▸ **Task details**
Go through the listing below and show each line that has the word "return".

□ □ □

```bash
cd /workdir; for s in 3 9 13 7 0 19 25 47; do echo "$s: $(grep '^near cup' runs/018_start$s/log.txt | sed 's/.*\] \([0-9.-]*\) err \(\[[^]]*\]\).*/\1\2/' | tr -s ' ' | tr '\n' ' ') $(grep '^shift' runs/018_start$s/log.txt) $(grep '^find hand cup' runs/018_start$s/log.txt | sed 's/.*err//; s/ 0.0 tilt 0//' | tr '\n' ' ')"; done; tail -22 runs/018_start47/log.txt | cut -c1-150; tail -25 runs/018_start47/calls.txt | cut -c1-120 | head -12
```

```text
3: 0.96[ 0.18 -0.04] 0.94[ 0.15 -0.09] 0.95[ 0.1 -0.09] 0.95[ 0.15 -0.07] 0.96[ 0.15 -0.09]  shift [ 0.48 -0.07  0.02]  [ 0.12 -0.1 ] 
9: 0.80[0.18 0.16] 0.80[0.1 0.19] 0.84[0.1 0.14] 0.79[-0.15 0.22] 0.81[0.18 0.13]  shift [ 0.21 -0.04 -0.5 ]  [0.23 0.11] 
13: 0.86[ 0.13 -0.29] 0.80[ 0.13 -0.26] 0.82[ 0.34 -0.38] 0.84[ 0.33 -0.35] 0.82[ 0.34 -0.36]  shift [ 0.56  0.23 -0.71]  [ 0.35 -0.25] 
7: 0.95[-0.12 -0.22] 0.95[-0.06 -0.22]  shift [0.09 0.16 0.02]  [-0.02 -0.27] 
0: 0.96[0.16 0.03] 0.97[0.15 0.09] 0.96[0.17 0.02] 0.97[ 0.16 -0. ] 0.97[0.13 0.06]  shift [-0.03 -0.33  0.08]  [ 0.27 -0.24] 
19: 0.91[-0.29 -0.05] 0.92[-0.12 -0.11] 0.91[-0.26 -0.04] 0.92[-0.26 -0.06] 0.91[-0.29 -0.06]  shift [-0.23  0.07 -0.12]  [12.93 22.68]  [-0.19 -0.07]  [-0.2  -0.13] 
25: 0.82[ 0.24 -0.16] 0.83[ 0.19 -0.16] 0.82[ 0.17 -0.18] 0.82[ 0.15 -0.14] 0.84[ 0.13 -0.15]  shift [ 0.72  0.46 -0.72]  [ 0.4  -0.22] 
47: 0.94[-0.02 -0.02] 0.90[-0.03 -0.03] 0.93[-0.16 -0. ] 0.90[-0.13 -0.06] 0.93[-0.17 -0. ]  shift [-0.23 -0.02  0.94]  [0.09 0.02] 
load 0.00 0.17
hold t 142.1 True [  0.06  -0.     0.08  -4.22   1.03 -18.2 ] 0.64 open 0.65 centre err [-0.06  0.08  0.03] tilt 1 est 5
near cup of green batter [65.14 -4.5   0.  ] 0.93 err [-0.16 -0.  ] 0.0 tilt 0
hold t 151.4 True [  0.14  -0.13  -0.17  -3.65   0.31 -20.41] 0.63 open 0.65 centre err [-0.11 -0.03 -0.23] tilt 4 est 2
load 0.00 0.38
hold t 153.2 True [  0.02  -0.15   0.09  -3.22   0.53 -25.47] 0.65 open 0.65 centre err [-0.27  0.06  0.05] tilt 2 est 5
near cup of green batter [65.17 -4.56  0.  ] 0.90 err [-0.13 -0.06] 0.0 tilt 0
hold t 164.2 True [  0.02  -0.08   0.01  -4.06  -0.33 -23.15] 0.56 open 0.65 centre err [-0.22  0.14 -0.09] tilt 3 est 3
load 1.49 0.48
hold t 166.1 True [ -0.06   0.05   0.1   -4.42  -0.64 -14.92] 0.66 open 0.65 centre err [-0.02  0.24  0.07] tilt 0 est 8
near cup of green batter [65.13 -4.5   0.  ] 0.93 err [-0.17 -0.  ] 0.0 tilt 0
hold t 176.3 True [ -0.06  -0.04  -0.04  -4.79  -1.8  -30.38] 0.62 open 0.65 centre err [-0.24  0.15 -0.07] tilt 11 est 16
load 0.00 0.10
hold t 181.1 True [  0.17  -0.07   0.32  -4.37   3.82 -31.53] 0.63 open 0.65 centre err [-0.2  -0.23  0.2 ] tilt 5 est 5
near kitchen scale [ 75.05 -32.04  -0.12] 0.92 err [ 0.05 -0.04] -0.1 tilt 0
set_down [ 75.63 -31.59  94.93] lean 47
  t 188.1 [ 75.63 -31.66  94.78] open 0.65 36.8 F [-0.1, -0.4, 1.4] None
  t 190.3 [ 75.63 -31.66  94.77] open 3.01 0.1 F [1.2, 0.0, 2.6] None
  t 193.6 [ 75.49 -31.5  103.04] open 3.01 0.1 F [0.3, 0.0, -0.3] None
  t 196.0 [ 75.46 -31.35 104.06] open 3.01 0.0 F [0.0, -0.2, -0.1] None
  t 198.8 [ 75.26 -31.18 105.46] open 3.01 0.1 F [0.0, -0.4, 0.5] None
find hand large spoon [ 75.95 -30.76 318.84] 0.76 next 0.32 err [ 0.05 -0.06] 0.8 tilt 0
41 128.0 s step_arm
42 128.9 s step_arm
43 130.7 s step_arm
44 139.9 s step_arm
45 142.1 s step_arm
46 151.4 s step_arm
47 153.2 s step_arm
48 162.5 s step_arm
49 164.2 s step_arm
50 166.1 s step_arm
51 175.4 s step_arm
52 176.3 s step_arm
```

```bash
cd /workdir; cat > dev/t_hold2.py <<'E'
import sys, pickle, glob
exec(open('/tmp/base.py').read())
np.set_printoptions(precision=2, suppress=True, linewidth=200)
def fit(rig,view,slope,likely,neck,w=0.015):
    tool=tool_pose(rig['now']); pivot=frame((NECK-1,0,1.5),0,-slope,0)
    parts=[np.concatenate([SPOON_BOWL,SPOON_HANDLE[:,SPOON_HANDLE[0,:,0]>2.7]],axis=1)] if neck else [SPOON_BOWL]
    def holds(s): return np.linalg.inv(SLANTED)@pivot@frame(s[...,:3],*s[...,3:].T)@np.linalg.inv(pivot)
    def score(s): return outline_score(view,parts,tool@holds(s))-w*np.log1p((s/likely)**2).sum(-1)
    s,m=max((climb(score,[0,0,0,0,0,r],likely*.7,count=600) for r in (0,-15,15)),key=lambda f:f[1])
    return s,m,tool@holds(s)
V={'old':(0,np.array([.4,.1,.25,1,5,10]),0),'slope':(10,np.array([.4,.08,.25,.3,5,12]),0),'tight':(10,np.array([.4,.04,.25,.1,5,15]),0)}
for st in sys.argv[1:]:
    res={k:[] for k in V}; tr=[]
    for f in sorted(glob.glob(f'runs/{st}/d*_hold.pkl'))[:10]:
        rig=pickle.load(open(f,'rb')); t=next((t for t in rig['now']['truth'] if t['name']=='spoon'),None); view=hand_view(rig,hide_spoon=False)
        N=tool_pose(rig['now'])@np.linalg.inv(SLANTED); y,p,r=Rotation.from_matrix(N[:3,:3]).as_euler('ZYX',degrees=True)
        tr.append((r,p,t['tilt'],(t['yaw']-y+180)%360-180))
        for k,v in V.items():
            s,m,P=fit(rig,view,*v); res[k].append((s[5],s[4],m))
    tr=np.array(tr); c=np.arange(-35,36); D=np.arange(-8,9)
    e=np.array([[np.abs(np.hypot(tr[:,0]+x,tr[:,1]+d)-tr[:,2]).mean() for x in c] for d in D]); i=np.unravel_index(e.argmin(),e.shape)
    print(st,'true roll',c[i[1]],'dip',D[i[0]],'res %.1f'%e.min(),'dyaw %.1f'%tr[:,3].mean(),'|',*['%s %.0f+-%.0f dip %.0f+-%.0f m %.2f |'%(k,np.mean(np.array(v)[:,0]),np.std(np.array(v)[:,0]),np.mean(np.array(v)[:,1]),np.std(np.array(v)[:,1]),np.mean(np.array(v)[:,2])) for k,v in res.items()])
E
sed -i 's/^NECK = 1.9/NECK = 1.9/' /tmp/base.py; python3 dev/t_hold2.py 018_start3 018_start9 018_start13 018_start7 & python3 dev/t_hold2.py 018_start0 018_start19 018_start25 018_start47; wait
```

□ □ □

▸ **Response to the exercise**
    def holds(s): return np.linalg.inv(SLANTED)@pivot@frame(s[...,:3],*s[...,3:].T)@np.linalg.inv(pivot)
    def score(s): return outline_score(view,parts,tool@holds(s))-w*np.log1p((s/likely)**2).sum(-1)
    return s,m,tool@holds(s)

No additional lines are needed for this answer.